You can’t. Consumers are only going to get excited when their job security isn’t an issue.
Unemployment may have slowed a bit, but it’s likely to pass 10% this year. And to be honest, that number is closer to 16%, once you take into consideration workers who dropped off grid because they’re no longer on unemployment benefits.
Would you believe the unemployment rate for young Americans has popped to 52.2% — a post-World War II high?
No wonder confidence is down.
And as long as consumers aren’t confident, retailers, lenders (such as student loan lenders), and the like will suffer.
And it’s not as if housing is improving. . .

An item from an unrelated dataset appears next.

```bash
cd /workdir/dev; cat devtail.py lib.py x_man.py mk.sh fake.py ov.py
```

Not only is the housing disaster far from over, there’s a strong possibility we haven’t see the worst. Remember this chart in an article I wrote this past July about Option ARMs?
This loan idea was simple enough: pay interest on the principal for a set period of time and wait until the housing market appreciated in value. By the time the interest-only period expired, the owner could sell for a profit or simply refinance. But with many of these homes well under water — worth much less than the loans against them — many homeowners will find their mortgages unaffordable.
Monthly payments can jump by as much as 75%:
There are 2.8 million interest-only mortgages, worth a combined $908 billion.
Over the next 12 months, $71 billion of them will expire, forcing borrowers to pay much bigger monthly installments toward the value of the principal.
$100 billion more will reset the year after that.
By mid-year 2011, another $400 billion will follow suit.
But there’s always a bull out there saying every thing’s okay. And there’s always a bull market somewhere. . .
In fact, we may be witnessing continued momentum in for-profit education stocks, like Apollo (APOL) on a recent IPO.